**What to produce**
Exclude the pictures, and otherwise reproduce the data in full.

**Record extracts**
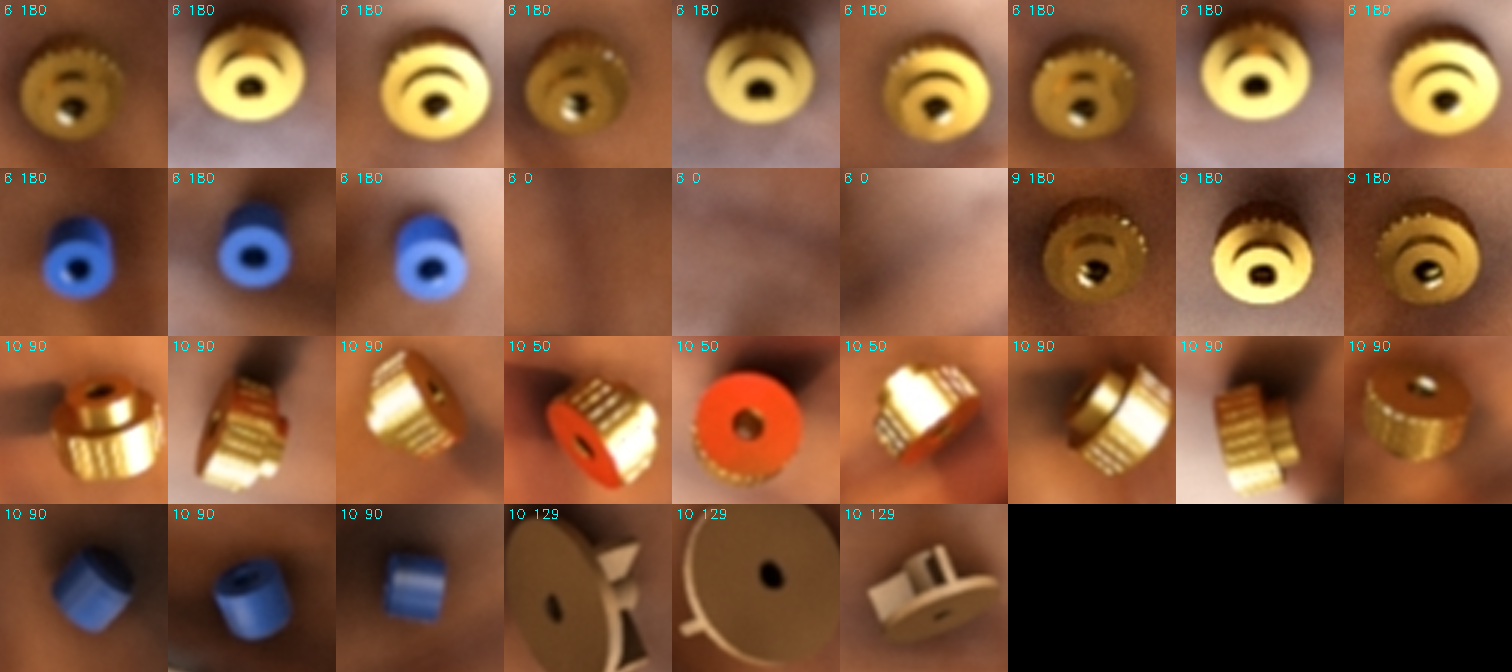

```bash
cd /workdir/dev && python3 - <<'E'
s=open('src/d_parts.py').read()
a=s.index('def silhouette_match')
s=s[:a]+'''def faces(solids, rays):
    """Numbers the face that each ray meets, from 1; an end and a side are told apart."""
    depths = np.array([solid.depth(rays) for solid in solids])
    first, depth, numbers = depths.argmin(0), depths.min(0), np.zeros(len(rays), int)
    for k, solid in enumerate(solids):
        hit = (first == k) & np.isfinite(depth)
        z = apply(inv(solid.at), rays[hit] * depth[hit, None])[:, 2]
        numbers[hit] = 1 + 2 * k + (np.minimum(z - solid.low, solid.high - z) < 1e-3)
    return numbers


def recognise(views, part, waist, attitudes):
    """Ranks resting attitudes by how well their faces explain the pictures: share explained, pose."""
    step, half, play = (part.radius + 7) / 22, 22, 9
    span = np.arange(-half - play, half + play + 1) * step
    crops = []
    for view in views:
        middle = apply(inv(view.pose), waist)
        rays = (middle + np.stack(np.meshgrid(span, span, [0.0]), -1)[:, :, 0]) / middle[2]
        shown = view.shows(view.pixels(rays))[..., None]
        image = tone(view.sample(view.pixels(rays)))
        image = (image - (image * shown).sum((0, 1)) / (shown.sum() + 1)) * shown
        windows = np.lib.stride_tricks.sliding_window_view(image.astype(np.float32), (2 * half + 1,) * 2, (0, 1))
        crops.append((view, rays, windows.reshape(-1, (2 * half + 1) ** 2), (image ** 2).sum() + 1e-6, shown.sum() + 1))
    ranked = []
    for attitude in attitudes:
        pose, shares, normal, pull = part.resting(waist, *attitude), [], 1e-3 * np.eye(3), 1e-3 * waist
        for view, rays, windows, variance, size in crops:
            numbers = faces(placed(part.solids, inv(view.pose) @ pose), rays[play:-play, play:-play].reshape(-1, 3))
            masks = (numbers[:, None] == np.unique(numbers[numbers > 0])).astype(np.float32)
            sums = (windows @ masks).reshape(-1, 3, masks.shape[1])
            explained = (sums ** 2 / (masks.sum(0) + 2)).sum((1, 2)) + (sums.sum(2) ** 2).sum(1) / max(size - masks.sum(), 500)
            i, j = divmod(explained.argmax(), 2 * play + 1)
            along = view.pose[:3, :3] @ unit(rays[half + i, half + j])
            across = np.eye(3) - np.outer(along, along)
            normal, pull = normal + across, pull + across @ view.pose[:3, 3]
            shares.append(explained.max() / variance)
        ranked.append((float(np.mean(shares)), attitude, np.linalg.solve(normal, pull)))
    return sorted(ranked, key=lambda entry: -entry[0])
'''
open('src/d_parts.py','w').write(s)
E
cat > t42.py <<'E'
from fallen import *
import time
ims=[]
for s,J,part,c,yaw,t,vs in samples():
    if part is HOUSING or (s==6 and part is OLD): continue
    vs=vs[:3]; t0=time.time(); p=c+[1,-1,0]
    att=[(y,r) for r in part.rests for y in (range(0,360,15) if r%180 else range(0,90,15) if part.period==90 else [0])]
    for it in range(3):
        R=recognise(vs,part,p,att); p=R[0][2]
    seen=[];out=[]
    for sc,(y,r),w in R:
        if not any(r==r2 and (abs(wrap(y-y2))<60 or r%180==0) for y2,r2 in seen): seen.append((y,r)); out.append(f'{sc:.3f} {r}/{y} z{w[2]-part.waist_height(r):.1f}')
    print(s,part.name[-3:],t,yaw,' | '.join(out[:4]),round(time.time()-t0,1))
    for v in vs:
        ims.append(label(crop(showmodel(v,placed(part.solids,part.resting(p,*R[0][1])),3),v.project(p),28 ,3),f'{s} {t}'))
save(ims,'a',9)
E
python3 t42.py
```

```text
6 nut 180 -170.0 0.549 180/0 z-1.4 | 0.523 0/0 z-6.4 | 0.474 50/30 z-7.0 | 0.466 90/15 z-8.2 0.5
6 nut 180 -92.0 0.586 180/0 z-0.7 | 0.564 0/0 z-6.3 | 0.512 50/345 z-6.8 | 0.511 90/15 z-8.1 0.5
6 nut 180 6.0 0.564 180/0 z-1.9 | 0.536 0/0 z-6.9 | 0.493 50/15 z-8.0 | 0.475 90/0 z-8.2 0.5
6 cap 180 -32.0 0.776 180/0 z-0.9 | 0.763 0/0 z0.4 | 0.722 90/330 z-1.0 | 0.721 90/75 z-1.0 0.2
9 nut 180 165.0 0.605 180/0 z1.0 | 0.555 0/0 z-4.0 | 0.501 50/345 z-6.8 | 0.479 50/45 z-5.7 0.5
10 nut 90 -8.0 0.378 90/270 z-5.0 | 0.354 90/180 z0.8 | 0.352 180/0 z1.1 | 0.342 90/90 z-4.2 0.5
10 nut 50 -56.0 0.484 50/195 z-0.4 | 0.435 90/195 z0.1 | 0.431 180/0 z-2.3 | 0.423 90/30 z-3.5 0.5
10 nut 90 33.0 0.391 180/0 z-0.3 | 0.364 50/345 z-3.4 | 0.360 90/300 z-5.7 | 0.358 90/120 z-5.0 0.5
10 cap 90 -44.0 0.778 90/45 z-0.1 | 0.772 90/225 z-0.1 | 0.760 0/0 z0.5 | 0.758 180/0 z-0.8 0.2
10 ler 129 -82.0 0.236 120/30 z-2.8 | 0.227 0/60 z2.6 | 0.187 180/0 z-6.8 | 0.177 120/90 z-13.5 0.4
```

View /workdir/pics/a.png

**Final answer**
```bash
cd /workdir/dev && python3 - <<'E'
s=open('src/d_parts.py').read()
a=s.index('def silhouette_match')
s=s[:a]+'''def faces(solids, rays):
    """Numbers the face that each ray meets, from 1; an end and a side are told apart."""
    depths = np.array([solid.depth(rays) for solid in solids])
    first, depth, numbers = depths.argmin(0), depths.min(0), np.zeros(len(rays), int)
    for k, solid in enumerate(solids):
        hit = (first == k) & np.isfinite(depth)
        z = apply(inv(solid.at), rays[hit] * depth[hit, None])[:, 2]
        numbers[hit] = 1 + 2 * k + (np.minimum(z - solid.low, solid.high - z) < 1e-3)
    return numbers


def recognise(views, part, waist, attitudes):
    """Ranks resting attitudes by how well their faces explain the pictures: share explained, pose."""
    step, half, play = (part.radius + 7) / 22, 22, 9
    span = np.arange(-half - play, half + play + 1) * step
    crops = []
    for view in views:
        middle = apply(inv(view.pose), waist)
        rays = (middle + np.stack(np.meshgrid(span, span, [0.0]), -1)[:, :, 0]) / middle[2]
        shown = view.shows(view.pixels(rays))[..., None]
        image = tone(view.sample(view.pixels(rays)))
        image = (image - (image * shown).sum((0, 1)) / (shown.sum() + 1)) * shown
        windows = np.lib.stride_tricks.sliding_window_view(image.astype(np.float32), (2 * half + 1,) * 2, (0, 1))
        crops.append((view, rays, windows.reshape(-1, (2 * half + 1) ** 2), (image ** 2).sum() + 1e-6, shown.sum() + 1))
    ranked = []
    for attitude in attitudes:
        pose, shares, normal, pull = part.resting(waist, *attitude), [], 1e-3 * np.eye(3), 1e-3 * waist
        for view, rays, windows, variance, size in crops:
            numbers = faces(placed(part.solids, inv(view.pose) @ pose), rays[play:-play, play:-play].reshape(-1, 3))
            masks = (numbers[:, None] == np.unique(numbers[numbers > 0])).astype(np.float32)
            sums = (windows @ masks).reshape(-1, 3, masks.shape[1])
            explained = (sums ** 2 / (masks.sum(0) + 2)).sum((1, 2)) + (sums.sum(2) ** 2).sum(1) / max(size - masks.sum(), 500)
            i, j = divmod(explained.argmax(), 2 * play + 1)
            along = view.pose[:3, :3] @ unit(rays[half + i, half + j])
            across = np.eye(3) - np.outer(along, along)
            normal, pull = normal + across, pull + across @ view.pose[:3, 3]
            shares.append(explained.max() / variance)
        ranked.append((float(np.mean(shares)), attitude, np.linalg.solve(normal, pull)))
    return sorted(ranked, key=lambda entry: -entry[0])
'''
open('src/d_parts.py','w').write(s)
E
cat > t42.py <<'E'
from fallen import *
import time
ims=[]
for s,J,part,c,yaw,t,vs in samples():
    if part is HOUSING or (s==6 and part is OLD): continue
    vs=vs[:3]; t0=time.time(); p=c+[1,-1,0]
    att=[(y,r) for r in part.rests for y in (range(0,360,15) if r%180 else range(0,90,15) if part.period==90 else [0])]
    for it in range(3):
        R=recognise(vs,part,p,att); p=R[0][2]
    seen=[];out=[]
    for sc,(y,r),w in R:
        if not any(r==r2 and (abs(wrap(y-y2))<60 or r%180==0) for y2,r2 in seen): seen.append((y,r)); out.append(f'{sc:.3f} {r}/{y} z{w[2]-part.waist_height(r):.1f}')
    print(s,part.name[-3:],t,yaw,' | '.join(out[:4]),round(time.time()-t0,1))
    for v in vs:
        ims.append(label(crop(showmodel(v,placed(part.solids,part.resting(p,*R[0][1])),3),v.project(p),28 ,3),f'{s} {t}'))
save(ims,'a',9)
E
python3 t42.py
```

```text
6 nut 180 -170.0 0.549 180/0 z-1.4 | 0.523 0/0 z-6.4 | 0.474 50/30 z-7.0 | 0.466 90/15 z-8.2 0.5
6 nut 180 -92.0 0.586 180/0 z-0.7 | 0.564 0/0 z-6.3 | 0.512 50/345 z-6.8 | 0.511 90/15 z-8.1 0.5
6 nut 180 6.0 0.564 180/0 z-1.9 | 0.536 0/0 z-6.9 | 0.493 50/15 z-8.0 | 0.475 90/0 z-8.2 0.5
6 cap 180 -32.0 0.776 180/0 z-0.9 | 0.763 0/0 z0.4 | 0.722 90/330 z-1.0 | 0.721 90/75 z-1.0 0.2
9 nut 180 165.0 0.605 180/0 z1.0 | 0.555 0/0 z-4.0 | 0.501 50/345 z-6.8 | 0.479 50/45 z-5.7 0.5
10 nut 90 -8.0 0.378 90/270 z-5.0 | 0.354 90/180 z0.8 | 0.352 180/0 z1.1 | 0.342 90/90 z-4.2 0.5
10 nut 50 -56.0 0.484 50/195 z-0.4 | 0.435 90/195 z0.1 | 0.431 180/0 z-2.3 | 0.423 90/30 z-3.5 0.5
10 nut 90 33.0 0.391 180/0 z-0.3 | 0.364 50/345 z-3.4 | 0.360 90/300 z-5.7 | 0.358 90/120 z-5.0 0.5
10 cap 90 -44.0 0.778 90/45 z-0.1 | 0.772 90/225 z-0.1 | 0.760 0/0 z0.5 | 0.758 180/0 z-0.8 0.2
10 ler 129 -82.0 0.236 120/30 z-2.8 | 0.227 0/60 z2.6 | 0.187 180/0 z-6.8 | 0.177 120/90 z-13.5 0.4
```

View /workdir/pics/a.png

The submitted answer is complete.